The report also indicates the prevailing market stress scenarios that would drive these assessments, in answer to question two. Question one is also addressed since default fund contributions of non-defaulting members are at risk only after bilateral margins of the defaulting member(s) have been exhausted. 

Perhaps the most surprising aspect of the information provided to members is that even after the simultaneous default of 10 member groups, there will only have been two assessments in the SwapClear default fund and less than a full assessment in the RepoClear default fund, under the most adverse stress scenario governing the default fund.

Description of Stress Test Report

Each default fund listed is segregated by clearing service. This means that the collapse of any one clearing service will have no impact on the waterfall of the other four clearing services offered by LCH. This removes any misleading benefit driven by inadvertent correlations, as described in the "Stress This House" paper.

For each default fund in the CCP, the table sets out the following information:

1. Size of the Default Fund

2. Skin in the Game Loss

  • Skin in the Game refers to the portion of a CCP’s own resources incorporated in the default waterfall. The Skin in the Game Loss is the percentage used in the particular default fund if a specified number of member groups were to default.
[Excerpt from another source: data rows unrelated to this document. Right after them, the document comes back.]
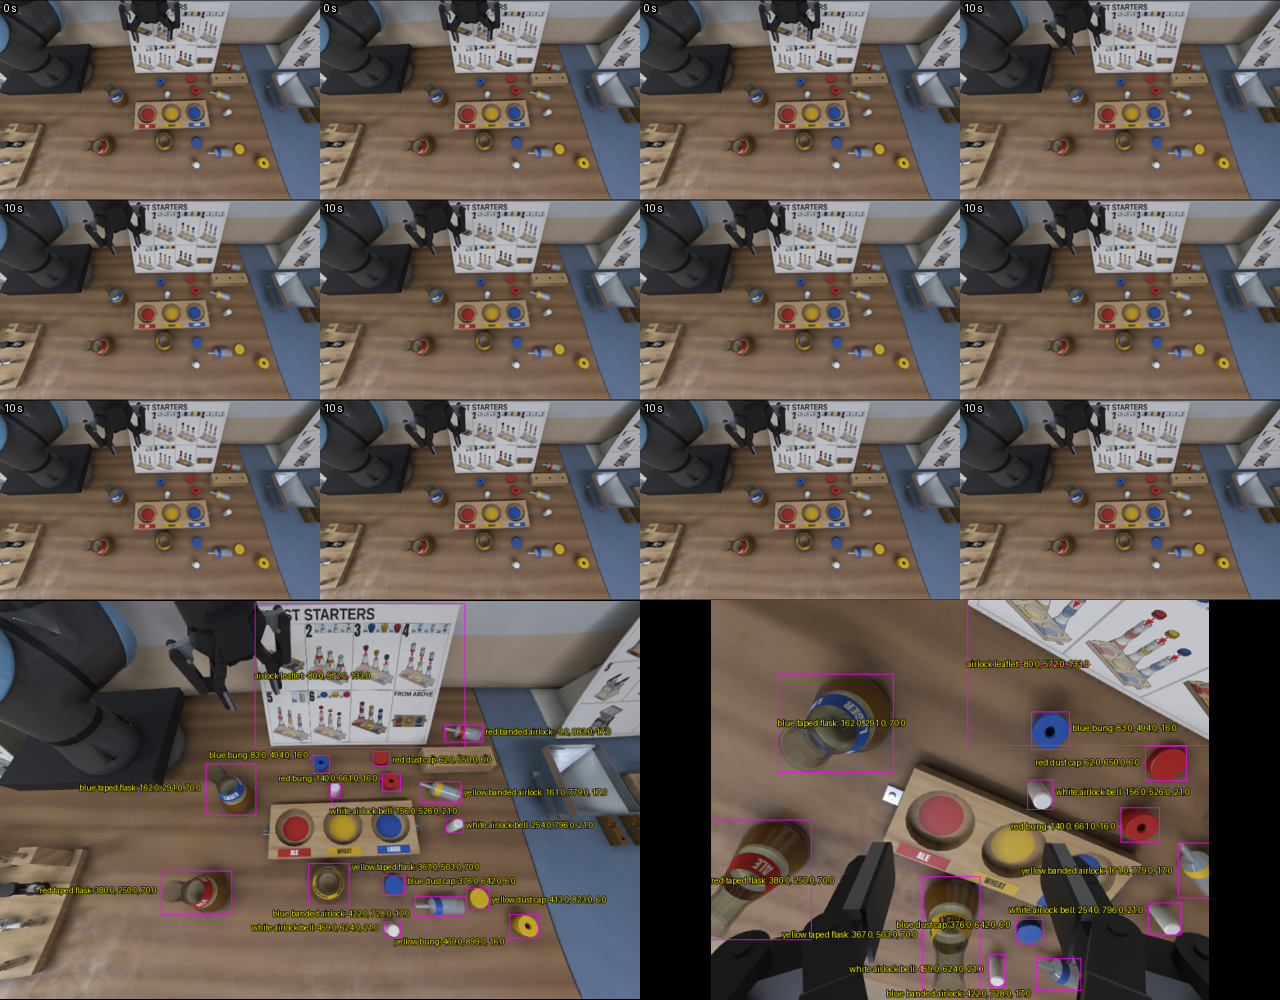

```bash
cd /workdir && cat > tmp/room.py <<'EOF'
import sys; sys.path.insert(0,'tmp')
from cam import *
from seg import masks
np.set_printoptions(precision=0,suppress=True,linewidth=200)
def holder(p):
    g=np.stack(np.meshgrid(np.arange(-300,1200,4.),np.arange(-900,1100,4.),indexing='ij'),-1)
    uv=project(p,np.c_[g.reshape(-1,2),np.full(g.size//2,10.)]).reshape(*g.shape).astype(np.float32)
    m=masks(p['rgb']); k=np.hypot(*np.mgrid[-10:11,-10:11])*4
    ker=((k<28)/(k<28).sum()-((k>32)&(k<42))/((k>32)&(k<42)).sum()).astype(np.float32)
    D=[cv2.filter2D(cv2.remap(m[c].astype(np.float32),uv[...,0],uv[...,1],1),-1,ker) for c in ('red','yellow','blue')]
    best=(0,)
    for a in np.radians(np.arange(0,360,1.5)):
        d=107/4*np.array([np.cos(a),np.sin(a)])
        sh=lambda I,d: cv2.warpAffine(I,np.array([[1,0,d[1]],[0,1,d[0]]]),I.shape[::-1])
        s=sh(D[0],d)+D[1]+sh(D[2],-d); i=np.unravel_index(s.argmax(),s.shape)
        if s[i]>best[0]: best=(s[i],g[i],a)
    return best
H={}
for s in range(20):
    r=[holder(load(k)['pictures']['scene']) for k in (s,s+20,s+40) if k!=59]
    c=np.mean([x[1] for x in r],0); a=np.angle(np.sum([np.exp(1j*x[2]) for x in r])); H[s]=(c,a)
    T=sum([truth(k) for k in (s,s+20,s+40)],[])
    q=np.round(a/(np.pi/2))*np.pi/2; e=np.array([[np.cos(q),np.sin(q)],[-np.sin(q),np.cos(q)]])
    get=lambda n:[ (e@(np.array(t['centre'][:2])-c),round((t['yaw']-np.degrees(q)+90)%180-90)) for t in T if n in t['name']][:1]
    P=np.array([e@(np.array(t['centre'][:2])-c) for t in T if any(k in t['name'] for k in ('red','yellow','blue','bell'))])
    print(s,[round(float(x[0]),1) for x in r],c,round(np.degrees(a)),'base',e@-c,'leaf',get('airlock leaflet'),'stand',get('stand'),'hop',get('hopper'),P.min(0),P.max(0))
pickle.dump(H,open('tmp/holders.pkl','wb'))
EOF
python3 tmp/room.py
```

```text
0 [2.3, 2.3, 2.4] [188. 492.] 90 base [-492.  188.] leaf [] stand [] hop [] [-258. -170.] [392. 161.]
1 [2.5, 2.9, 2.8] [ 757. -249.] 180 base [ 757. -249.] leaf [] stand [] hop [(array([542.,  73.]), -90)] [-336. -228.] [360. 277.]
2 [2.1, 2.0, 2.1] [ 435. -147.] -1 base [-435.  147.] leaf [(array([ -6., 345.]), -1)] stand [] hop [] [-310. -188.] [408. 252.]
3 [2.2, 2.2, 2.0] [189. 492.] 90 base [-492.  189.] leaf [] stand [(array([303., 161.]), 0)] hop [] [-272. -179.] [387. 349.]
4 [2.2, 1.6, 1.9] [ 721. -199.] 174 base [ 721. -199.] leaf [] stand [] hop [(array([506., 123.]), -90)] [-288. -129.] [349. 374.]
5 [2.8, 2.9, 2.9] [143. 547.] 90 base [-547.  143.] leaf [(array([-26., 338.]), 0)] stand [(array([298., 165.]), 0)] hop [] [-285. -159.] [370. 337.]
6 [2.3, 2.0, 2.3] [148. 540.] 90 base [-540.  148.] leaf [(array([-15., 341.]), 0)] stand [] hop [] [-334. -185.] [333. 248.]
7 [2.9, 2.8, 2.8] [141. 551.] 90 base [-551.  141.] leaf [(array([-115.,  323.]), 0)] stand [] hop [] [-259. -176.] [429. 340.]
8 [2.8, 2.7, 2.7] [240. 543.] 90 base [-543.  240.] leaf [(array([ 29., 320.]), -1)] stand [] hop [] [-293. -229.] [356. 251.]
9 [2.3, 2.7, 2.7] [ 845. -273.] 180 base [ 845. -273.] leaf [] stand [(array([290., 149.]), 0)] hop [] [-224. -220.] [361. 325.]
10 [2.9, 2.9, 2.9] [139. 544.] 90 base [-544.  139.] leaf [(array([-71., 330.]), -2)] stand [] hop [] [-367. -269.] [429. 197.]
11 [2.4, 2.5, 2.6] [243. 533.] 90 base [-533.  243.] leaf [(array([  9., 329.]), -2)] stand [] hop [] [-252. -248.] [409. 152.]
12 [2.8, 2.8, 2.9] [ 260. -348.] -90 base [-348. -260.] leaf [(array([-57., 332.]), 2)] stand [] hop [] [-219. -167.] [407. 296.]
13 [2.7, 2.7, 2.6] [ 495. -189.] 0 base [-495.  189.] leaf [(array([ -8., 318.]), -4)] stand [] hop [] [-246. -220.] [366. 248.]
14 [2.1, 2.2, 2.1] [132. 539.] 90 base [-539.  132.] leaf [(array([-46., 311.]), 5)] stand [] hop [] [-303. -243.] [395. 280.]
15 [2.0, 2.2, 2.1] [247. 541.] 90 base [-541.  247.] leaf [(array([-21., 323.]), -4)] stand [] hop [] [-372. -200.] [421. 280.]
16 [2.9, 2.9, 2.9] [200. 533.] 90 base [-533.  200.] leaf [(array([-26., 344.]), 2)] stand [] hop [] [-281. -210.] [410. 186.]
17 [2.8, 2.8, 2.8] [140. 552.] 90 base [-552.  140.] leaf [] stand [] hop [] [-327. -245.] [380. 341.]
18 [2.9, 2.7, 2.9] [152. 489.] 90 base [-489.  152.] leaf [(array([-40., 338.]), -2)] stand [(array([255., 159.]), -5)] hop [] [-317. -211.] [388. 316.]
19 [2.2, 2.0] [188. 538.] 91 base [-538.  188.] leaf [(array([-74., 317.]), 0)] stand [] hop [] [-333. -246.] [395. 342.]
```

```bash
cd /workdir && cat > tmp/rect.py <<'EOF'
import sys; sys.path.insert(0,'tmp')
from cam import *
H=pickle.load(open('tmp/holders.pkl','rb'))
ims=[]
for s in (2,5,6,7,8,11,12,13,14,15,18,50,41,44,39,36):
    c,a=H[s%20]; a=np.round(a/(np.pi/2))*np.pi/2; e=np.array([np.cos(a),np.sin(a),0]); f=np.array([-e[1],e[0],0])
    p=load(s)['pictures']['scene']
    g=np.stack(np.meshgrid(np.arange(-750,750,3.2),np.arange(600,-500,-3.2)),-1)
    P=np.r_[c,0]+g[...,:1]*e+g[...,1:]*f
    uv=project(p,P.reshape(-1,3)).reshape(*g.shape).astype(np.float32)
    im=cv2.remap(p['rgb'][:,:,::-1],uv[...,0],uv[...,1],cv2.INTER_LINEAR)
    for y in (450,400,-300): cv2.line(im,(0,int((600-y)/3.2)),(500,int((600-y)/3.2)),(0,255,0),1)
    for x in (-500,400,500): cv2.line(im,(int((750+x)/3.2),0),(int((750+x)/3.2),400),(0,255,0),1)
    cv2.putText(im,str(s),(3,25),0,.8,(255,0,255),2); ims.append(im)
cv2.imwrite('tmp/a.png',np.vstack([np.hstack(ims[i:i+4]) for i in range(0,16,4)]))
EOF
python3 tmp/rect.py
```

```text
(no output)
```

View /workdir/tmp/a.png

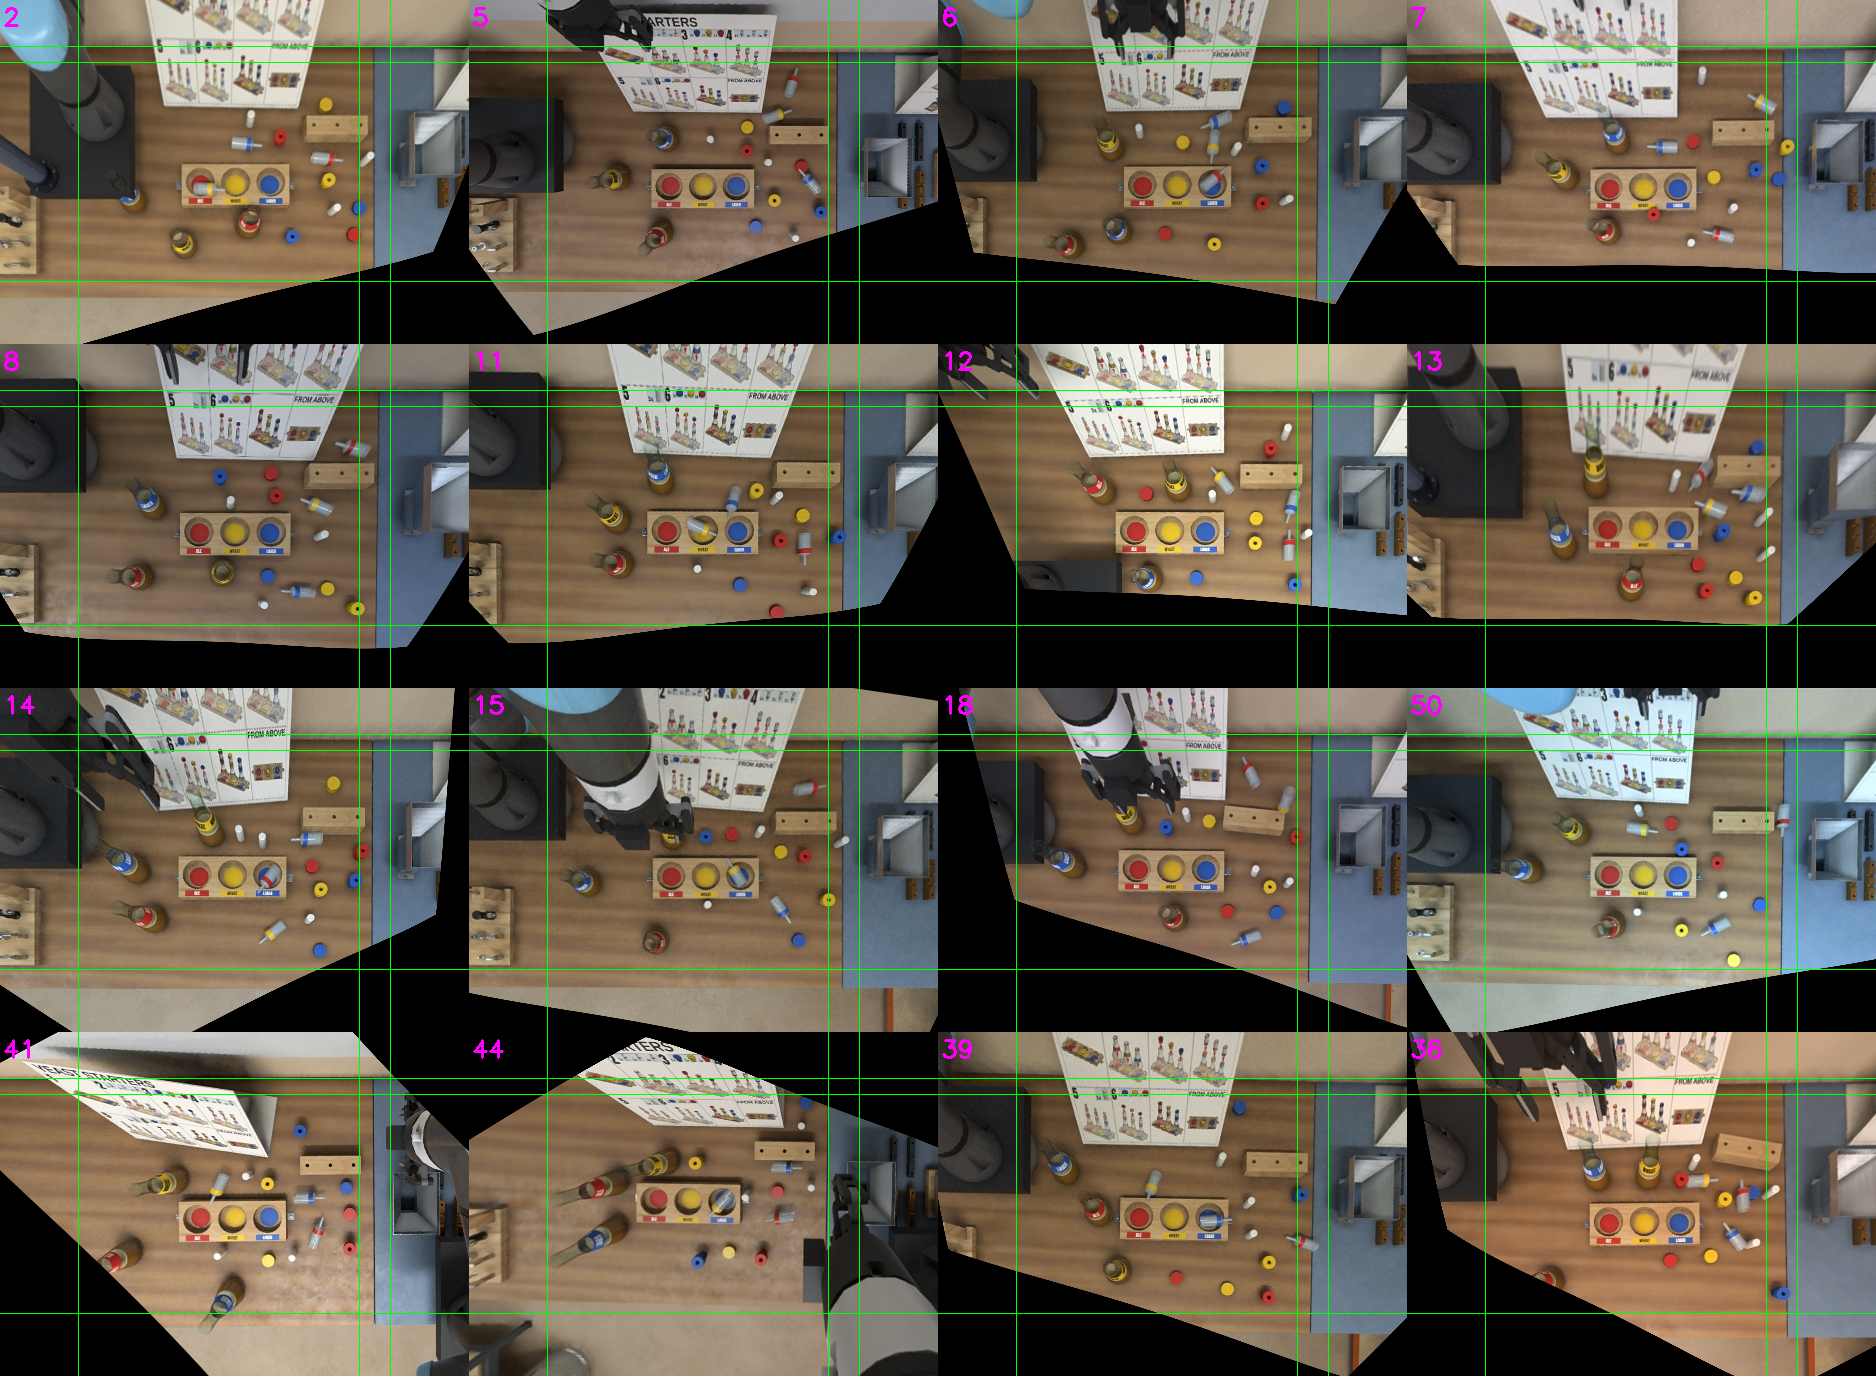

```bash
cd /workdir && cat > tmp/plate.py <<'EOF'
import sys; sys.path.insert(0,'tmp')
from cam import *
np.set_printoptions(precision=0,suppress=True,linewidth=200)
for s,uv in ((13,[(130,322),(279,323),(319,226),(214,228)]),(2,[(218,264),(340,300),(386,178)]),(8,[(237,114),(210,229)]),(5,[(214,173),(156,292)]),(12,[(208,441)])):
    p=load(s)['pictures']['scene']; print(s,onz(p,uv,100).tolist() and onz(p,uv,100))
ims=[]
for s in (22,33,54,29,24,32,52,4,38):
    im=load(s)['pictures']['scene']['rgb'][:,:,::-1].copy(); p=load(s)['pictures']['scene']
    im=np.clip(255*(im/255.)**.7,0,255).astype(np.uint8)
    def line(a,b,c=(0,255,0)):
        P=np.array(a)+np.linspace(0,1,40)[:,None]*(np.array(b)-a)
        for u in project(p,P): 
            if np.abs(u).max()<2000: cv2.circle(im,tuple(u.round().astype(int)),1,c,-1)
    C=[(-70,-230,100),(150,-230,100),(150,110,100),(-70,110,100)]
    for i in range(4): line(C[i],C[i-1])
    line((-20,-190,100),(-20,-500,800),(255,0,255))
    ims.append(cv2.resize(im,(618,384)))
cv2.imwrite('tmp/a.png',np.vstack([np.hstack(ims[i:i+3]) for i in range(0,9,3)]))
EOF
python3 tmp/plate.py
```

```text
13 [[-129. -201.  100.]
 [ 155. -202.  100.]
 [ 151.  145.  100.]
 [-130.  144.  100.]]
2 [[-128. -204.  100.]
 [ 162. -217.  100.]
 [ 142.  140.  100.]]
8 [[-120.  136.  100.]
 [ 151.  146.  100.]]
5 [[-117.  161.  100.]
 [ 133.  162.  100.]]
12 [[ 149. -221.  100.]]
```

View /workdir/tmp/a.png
It assumes the members who generate the maximum losses have simultaneously defaulted under the most adverse market scenario driving the default fund.

3. Remaining Non Defaulter Assessments

  • This is the worst assessment (expressed as a percentage of a surviving member’s default fund contribution) that would be called in a default scenario if a specified number of member groups were to default under the most adverse market scenario driving the default fund.
  • For example, in SwapClear, if five member groups were to default simultaneously under the most adverse market scenario, the surviving members would be assessed and required to provide 154% of their previous default fund contribution. Upon completion of this assessment, the default fund would be back to the prefunded level of surviving members.

4. Scenario ID

  • This identifies the governing market scenario, which may or may not vary depending on the number of defaults that have occurred.
  • The description of the market scenario corresponding to each ID is detailed in the footnotes.

5. Scenario Type

  • This describes whether the governing market scenario is Historical or Hypothetical (Antithetic, De-Correlation); these scenarios are constructed under the standardized rules described in the “Stress This House” paper.

6. Scenario Description

  • If the scenario is a historical event, the time of such an event is indicated so that clearing members can reconstruct the associated market parameters from their own systems.
  • If the scenario is antithetical, that is the “opposite” market move to an actual historic event, and the time of that event is then specified so that the members can construct the associated market parameters from their own system.
  • If the scenario is labelled “De-Correlation,” the paper “Stress This House” indicates how to reconstruct the details. For example, for rates products, the Principal Component Analysis (PCA) is used. For products with specific risk, such as equities, the process is to identify the name that provides the most beneficial hedge among all scenarios governing the default fund, and then to apply a 100% de-correlation from the governing scenario to that name.